Advantest has set up and maintains internal control systems that correspond to the requirements of the Companies Act and the Financial Instruments and Exchange Act. In order to manage the group with an emphasis on performance evaluation based on the consolidated financial statements, these systems are built as a unified system that includes both Advantest and its affiliates.
Advantest has established an Internal Control Committee in which the Representative Director acts as the chairperson and outside Directors are observers. This committee identifies and analyzes significant risks for the whole company, and clarifies the responsible department and procedures for responding to each risk. Regarding the Internal Control System, the execution status of implementation of the system to ensure the appropriateness of business is reported directly to the Board of Directors once a year. Furthermore, if a material weakness is found in the internal control system development and operating status and the internal control evaluation process, it is reported to the Board of Directors.
Risk Management System
Thus, Advantest's risk management system is based on management supervision of risk analysis and risk response at the unit level. At the same time, regarding corporate-level risks, the Board of Directors or the Management Committee makes timely decisions and issues instructions to relevant departments to create a system that combines bottom-up and top-down risk management.
Bottom-up Reporting Line
Based on the risk management policy established by the Internal Control Committee, each unit conducts risk management and reports to the Internal Control Committee (twice a year). The Internal Control Committee supervises and evaluates the management status and provides feedback to each unit.

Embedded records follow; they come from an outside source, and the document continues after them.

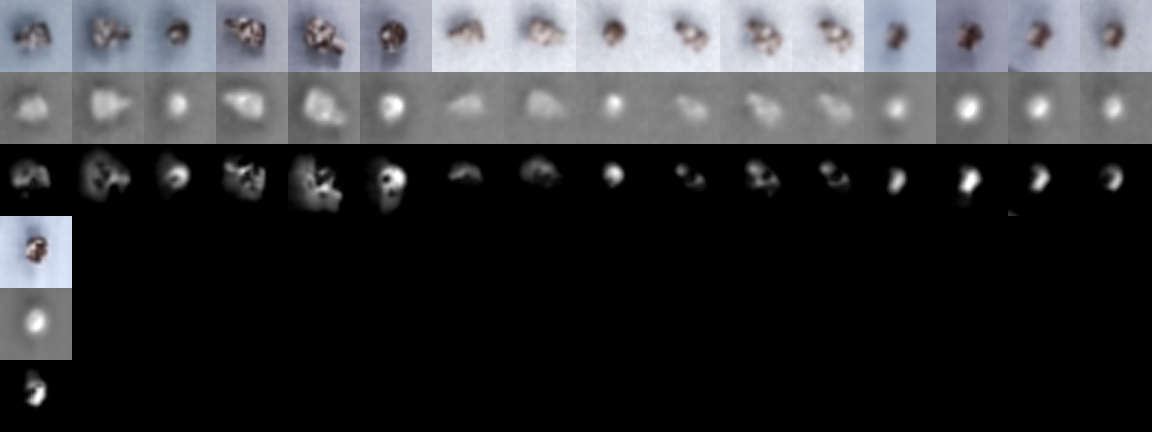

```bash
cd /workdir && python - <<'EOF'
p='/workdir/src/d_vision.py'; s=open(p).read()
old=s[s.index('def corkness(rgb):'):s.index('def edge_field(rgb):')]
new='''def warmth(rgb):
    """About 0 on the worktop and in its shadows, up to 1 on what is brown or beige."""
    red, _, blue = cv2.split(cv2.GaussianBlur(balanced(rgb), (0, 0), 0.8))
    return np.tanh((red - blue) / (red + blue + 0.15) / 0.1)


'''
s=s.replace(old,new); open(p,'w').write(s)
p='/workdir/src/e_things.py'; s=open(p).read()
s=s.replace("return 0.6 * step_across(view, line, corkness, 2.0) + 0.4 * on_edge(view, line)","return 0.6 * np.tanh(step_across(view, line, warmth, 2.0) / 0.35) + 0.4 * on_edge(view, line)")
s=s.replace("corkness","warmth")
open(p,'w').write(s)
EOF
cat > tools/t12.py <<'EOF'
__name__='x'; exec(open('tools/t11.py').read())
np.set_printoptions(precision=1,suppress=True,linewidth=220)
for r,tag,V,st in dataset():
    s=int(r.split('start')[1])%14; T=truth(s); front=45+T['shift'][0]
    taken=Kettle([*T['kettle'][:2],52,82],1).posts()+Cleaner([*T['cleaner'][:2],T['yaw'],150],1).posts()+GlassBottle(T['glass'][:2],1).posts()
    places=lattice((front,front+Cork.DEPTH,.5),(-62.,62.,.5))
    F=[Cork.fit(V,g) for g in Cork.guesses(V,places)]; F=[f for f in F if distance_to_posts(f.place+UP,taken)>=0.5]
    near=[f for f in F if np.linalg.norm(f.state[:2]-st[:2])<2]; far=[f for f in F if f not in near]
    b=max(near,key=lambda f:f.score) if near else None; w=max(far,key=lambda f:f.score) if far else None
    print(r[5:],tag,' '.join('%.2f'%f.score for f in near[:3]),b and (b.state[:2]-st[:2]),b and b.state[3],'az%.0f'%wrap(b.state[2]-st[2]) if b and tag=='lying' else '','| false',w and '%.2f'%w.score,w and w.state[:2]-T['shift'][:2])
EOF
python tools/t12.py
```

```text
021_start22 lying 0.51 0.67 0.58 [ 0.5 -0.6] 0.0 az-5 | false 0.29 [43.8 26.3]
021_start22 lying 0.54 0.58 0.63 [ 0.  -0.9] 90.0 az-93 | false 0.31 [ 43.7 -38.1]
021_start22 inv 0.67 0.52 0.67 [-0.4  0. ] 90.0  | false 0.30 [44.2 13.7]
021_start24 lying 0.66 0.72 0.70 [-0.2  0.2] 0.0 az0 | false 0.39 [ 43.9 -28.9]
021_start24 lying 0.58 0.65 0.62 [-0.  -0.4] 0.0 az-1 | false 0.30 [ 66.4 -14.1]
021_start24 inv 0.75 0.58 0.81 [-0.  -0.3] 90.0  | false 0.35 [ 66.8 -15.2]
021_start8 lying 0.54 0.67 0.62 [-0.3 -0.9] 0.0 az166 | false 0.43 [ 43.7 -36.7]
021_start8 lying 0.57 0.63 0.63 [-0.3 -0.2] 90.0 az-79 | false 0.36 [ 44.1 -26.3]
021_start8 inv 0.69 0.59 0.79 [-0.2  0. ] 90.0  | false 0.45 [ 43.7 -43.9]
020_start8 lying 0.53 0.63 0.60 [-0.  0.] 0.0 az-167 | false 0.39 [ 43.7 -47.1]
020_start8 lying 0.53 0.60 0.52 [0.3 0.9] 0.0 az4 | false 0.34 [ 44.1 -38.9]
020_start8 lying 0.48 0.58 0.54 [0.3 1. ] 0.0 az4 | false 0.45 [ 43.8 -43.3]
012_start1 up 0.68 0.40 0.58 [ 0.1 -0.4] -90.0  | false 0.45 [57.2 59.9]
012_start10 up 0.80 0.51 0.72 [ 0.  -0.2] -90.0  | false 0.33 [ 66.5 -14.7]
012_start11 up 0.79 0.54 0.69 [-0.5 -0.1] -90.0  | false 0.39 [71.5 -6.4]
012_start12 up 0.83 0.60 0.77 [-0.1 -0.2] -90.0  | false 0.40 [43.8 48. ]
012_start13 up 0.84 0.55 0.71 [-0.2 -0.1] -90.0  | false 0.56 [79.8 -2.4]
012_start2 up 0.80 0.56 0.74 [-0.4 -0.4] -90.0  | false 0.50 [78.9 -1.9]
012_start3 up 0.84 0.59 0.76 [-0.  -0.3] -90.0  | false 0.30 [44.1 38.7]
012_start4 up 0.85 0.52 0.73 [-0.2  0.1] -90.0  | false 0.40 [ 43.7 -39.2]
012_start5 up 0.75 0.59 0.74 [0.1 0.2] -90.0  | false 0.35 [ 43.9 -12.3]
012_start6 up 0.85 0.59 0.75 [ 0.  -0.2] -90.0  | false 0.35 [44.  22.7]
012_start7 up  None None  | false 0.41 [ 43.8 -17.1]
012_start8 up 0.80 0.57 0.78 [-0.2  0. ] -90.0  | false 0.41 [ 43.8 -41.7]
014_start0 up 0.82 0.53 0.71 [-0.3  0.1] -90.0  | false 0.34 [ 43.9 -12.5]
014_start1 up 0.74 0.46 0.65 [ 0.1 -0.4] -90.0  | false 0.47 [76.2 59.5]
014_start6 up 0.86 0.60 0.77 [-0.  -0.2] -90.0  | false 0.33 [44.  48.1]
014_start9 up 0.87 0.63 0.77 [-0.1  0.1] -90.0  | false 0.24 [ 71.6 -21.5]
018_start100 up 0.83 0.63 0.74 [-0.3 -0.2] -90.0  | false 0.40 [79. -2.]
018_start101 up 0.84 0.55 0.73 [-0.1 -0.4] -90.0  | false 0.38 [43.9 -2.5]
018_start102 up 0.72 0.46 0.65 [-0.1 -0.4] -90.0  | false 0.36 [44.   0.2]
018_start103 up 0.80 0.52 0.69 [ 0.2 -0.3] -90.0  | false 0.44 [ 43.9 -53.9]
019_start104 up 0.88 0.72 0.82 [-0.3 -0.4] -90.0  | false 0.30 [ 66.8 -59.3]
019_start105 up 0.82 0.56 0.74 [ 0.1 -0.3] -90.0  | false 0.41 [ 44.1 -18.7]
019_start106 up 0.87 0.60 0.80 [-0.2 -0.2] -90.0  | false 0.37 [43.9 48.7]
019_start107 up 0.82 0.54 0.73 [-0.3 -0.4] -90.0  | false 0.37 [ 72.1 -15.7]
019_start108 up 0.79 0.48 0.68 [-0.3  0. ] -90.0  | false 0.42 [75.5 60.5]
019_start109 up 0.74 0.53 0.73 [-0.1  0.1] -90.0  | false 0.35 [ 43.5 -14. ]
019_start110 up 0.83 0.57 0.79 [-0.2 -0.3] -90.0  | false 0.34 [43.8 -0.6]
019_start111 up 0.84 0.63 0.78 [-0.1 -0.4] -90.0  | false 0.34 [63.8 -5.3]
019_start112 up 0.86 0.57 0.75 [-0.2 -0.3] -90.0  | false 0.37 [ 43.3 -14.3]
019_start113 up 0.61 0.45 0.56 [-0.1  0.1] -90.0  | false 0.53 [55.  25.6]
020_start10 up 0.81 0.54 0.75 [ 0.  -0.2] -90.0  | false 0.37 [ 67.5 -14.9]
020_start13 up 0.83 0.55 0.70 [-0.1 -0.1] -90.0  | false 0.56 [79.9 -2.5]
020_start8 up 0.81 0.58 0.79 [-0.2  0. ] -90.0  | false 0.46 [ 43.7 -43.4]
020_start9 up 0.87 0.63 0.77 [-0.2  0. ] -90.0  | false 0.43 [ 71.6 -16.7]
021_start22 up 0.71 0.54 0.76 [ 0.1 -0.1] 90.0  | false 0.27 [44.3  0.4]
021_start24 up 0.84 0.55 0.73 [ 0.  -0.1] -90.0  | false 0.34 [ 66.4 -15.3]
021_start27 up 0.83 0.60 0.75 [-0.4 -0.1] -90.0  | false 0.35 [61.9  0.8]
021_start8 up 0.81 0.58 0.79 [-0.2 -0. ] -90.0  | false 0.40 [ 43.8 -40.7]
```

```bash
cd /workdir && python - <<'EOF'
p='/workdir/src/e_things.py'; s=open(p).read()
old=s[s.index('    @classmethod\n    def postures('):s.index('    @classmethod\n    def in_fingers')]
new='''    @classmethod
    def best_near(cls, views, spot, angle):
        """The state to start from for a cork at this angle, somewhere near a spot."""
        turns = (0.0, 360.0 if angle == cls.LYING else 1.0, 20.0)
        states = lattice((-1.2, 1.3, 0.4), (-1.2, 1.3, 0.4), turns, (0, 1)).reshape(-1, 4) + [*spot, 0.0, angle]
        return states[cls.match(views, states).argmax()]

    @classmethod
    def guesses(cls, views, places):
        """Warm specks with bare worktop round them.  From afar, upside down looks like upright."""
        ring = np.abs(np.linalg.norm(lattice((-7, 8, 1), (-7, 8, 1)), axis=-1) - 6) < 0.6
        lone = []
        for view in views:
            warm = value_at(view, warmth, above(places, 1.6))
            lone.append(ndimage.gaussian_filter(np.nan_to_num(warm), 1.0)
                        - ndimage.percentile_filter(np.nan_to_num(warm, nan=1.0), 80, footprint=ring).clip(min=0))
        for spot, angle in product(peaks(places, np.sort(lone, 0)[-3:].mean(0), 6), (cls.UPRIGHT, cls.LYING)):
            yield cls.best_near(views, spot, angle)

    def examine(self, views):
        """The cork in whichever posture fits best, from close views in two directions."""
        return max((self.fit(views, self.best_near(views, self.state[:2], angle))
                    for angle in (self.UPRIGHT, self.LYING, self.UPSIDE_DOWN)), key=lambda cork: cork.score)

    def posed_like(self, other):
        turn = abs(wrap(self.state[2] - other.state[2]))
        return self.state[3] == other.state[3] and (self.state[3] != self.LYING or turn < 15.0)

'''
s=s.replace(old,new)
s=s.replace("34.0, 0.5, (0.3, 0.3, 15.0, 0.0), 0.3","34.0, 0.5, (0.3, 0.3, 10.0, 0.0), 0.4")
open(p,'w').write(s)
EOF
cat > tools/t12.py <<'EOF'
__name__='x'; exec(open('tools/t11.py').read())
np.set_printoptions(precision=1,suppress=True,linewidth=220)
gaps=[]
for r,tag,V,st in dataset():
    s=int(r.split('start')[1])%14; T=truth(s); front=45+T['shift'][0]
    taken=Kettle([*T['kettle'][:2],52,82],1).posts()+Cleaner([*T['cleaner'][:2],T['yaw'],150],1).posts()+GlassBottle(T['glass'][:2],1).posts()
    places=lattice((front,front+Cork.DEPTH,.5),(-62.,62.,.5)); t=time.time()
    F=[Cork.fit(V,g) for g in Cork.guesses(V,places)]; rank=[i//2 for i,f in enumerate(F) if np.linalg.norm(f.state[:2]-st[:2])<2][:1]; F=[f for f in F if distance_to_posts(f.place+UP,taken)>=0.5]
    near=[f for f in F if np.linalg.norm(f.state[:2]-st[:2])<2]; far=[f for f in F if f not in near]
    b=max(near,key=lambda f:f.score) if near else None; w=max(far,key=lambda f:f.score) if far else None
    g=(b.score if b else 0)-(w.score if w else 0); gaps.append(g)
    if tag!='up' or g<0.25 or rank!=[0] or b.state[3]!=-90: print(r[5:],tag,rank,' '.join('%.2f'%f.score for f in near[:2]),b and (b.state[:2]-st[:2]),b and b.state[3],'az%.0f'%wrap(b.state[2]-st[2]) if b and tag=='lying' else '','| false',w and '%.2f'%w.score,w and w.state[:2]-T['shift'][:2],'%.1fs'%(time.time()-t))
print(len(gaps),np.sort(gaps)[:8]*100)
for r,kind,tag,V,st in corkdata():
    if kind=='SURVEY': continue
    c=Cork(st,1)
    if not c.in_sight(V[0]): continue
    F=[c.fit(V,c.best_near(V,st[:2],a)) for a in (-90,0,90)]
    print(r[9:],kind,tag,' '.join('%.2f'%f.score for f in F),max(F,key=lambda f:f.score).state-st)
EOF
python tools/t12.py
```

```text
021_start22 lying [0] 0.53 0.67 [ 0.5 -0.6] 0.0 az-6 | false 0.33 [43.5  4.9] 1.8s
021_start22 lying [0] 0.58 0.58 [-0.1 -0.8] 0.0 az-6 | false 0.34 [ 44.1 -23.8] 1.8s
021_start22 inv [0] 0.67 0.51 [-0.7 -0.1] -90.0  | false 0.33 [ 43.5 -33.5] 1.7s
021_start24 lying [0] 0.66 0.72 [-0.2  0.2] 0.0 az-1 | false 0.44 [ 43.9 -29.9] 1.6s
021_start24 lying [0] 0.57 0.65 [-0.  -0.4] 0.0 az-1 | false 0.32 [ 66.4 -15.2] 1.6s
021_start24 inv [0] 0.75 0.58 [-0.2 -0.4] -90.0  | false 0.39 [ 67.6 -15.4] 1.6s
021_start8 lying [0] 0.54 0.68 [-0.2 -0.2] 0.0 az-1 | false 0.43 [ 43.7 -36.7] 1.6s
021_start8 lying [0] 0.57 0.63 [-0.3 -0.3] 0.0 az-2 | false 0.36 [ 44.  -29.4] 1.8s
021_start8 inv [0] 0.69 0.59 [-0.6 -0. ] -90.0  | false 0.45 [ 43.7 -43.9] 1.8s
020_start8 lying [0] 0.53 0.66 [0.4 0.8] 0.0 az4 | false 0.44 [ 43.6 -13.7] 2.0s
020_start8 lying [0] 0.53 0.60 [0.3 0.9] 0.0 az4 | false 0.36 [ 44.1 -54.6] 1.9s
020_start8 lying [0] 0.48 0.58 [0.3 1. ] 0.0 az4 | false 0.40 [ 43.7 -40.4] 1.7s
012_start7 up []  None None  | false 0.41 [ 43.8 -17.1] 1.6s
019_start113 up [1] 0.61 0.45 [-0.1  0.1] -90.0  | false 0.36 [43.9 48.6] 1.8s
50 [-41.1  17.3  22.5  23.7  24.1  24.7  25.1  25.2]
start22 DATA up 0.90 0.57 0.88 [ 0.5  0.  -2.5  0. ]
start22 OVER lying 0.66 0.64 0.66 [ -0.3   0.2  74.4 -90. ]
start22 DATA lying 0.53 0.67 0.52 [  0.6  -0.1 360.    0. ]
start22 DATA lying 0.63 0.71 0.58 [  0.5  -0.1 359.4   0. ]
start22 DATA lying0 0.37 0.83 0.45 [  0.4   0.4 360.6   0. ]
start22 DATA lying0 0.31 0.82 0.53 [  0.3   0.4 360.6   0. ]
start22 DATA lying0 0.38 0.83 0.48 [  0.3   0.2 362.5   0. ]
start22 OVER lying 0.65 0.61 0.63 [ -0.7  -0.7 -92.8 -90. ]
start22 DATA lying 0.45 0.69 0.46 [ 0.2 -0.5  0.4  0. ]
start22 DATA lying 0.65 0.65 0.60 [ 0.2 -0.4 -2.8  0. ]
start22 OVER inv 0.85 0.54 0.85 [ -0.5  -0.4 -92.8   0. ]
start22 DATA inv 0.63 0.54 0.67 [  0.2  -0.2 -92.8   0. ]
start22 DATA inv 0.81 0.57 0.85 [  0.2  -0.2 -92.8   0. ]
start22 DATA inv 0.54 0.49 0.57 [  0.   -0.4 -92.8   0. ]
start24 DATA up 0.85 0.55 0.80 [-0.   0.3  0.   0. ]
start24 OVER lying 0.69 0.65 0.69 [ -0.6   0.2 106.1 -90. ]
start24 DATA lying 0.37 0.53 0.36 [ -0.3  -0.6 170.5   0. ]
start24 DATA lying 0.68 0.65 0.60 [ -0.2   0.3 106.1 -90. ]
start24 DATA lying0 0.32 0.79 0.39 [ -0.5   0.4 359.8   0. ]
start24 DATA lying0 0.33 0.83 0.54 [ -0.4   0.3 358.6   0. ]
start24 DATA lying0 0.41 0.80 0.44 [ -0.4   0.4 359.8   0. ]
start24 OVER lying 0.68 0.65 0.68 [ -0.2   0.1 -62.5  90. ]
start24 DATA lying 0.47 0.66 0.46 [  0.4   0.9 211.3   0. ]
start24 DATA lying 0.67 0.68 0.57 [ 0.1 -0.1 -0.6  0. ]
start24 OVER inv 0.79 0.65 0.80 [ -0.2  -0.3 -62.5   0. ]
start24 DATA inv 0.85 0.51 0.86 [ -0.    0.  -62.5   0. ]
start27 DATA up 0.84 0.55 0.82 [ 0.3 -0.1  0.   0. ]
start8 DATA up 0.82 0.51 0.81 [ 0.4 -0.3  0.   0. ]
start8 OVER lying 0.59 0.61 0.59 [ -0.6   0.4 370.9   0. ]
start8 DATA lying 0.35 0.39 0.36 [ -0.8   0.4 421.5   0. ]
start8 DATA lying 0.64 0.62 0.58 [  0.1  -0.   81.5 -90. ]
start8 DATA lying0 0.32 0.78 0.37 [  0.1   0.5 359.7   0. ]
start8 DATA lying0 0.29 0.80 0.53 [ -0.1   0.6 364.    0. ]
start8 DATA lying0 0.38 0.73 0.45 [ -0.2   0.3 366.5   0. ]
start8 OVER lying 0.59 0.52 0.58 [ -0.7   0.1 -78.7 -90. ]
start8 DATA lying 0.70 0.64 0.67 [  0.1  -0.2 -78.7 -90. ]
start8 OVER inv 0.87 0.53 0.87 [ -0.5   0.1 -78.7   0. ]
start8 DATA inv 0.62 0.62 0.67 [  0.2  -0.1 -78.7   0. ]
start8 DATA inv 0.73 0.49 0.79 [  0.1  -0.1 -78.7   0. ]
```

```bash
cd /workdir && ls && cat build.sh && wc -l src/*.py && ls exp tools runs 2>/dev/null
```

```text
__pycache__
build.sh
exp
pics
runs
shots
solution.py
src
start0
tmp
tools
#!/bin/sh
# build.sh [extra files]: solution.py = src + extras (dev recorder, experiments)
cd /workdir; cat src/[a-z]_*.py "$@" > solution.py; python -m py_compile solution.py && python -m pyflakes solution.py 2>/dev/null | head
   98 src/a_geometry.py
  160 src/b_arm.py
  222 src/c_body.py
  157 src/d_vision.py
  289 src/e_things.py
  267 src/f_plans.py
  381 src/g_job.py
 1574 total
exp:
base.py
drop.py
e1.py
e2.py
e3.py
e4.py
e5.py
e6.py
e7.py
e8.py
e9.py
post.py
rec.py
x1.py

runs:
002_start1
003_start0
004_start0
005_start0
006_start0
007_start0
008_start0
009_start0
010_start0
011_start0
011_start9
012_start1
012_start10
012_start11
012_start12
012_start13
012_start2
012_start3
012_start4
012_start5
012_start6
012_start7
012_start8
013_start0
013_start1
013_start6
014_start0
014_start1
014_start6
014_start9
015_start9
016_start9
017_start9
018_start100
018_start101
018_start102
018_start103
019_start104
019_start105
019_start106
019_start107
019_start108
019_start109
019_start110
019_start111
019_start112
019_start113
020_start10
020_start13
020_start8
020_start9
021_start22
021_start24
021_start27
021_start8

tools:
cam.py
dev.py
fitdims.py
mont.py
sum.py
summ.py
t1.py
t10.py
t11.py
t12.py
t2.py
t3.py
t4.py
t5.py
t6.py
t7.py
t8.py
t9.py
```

The organization to whom risks are reported varies depending on the risk being reported. Risks related to information disclosure is collected by the Disclosure Committee, while those related to compliance is collected by the Chief Compliance Officer (CCO), which are collectively reported to the Executive Management Committee and Board of Directors through the respective officers in charge. Some risks are also reported directly to the Executive Management Committee, Board of Directors, and Audit and Supervisory Committee.
When each unit incorporates the management plan formulated by the Board of Directors and the Executive Management Committee into its own department's measures, we have a system in place to provide support according to its content.
The Internal Control Committee has defined factors that may hinder business management as risks, and has asked each unit to submit reports while supporting each unit from a company-wide perspective. The Sustainable Management Promotion Working Group encourages each unit for the planning and implementation of measures from an ESG perspective.
In the case of an emergency, necessary measures are taken in accordance with the directions given by the Risk Management Group.